I’ve always found it difficult to speak up. I’m not sure how much of this is due to being a deaf woman. I don’t trust my mouth to make the correct sounds. I am scared to take up space in the hearing world, terrified of what it may mean to remind those around me of my disability, of my constant accommodation of their language and lifestyle. Sometimes, a word will slip out of my lips coated in the Deaf accent I still sneak back into at night, and I will pray it goes unnoticed. I grew up being complimented on my clear language, on how invisible my disability was. My preschool classroom was a praise paradise, so I fell in love with hiding this part of myself. I was good at it, and even at that young age I understood that in order to succeed, hearing was the best thing I could be. I used to dream of waking up to noises instead of light. 

From a young age I knew I was supposed to speak up when I needed more.
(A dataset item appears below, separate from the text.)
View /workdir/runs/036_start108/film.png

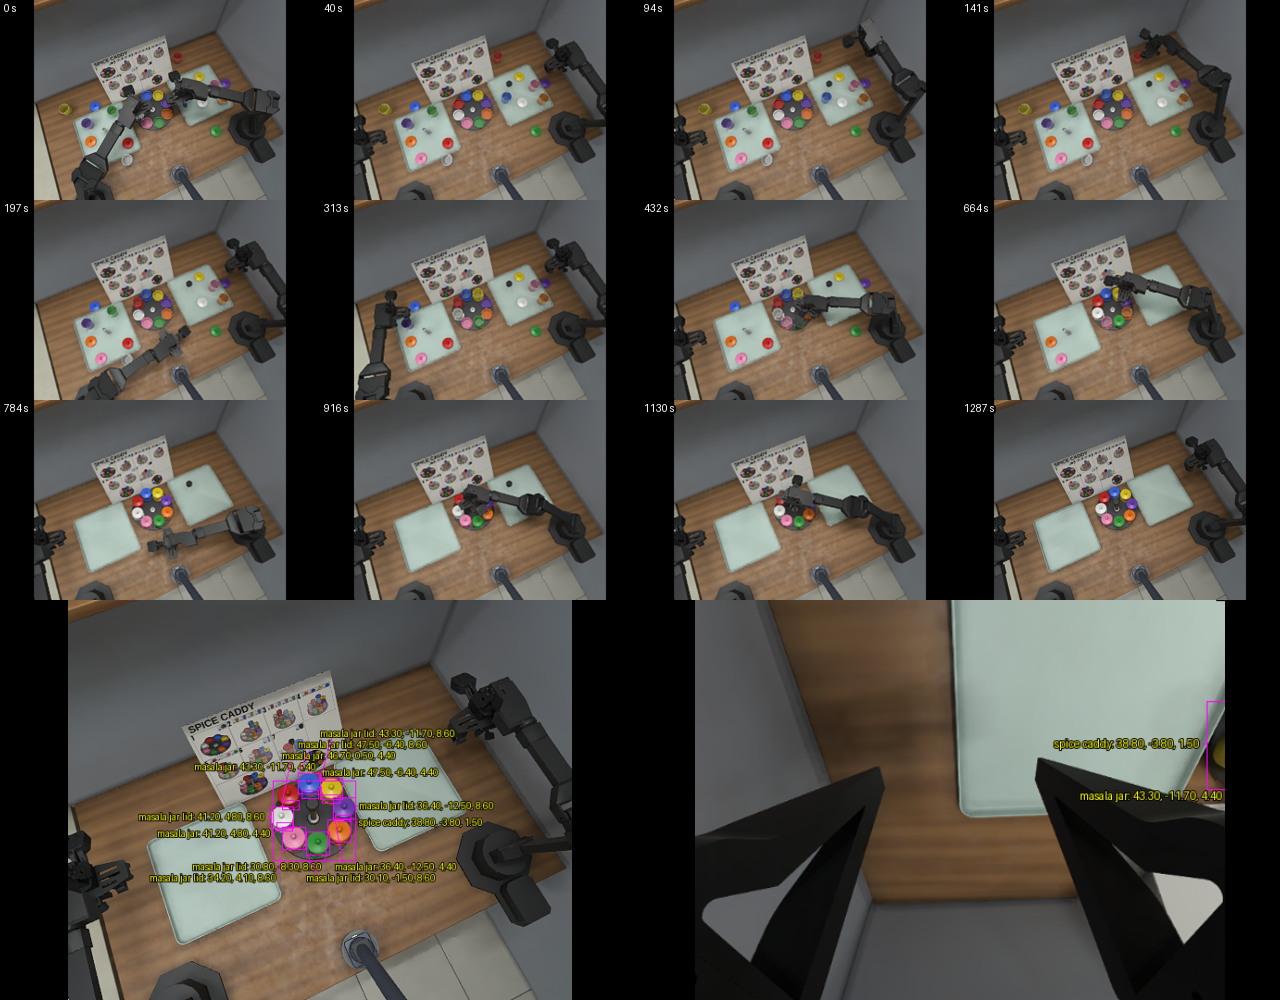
I was taught to advocate for myself, to explain my disability and to demand accommodations from reluctant ears and swatting dismissals. I was never taught how to say no to a man who was determined. I didn’t know how to run away from someone who showed me affection, even when he became an aggressor, attacked me in a way that seemed far too easy and familiar. Eighty-three percent of disabled women are sexually assaulted in their lives. I had watched a boy turn into a predator, naively believing that I didn’t make for easy prey. I fell into the hands of a boy on the hunt and found myself helpless. In all my training of how to gracefully need more, I hadn’t been taught when to walk away. Under his grip, my hands forgot how to fight as quickly as they forgot their first language, lay limp by my sides the way they were trained to. My protest, rough against my lips, lay in the air and settled along the dust on my cheek, pressed to the floor. 

***

When I was nineteen, a pulsing tattoo gun scraped along my right hip. A black-ink fine-line daffodil. I was in Minnesota, fighting to keep my body with me. I was a few months into my first year of college, in denial about the flashbacks that kept me awake and the nausea I couldn’t push down when I kissed new people. I told myself he couldn’t follow me here, told myself that was enough, and called my new ink a sign of how healed I was. Daffodils represent forgiveness and rebirth. A type of starting over that accepts the past. I was trying hard to be a daffodil. I wanted to be a flower, open and bright, standing tall on my stem. I wanted to cover up the handprints I felt along my hip with petals and leaves. The artist was rude, which felt unfair since she was dragging a needle through my skin. She started the appointment an hour late, glared at me when I presented a sketch of what I hoped the flower would look like, and silently drew her own version instead. Hers was much better than mine, and I quickly admired the purple outline along my skin before settling in for the session. She didn’t ask me what the tattoo meant, just told me to sit still. At one point she asked me, annoyed, if I was holding my breath. I was. 

Over the years I have collected more ink, sprinkled over me in whispers. Behind my ear hides a black-ink fine-line outline of the sun. My earliest memories are silent and bright. Fuzzy rays of warmth, dust floating and illuminated in front of a glowing window. The few mornings that I am left to wake without an alarm, I open my eyes to a shift in the light. The first moments of the day are my tired blinks and the beckoning brightness.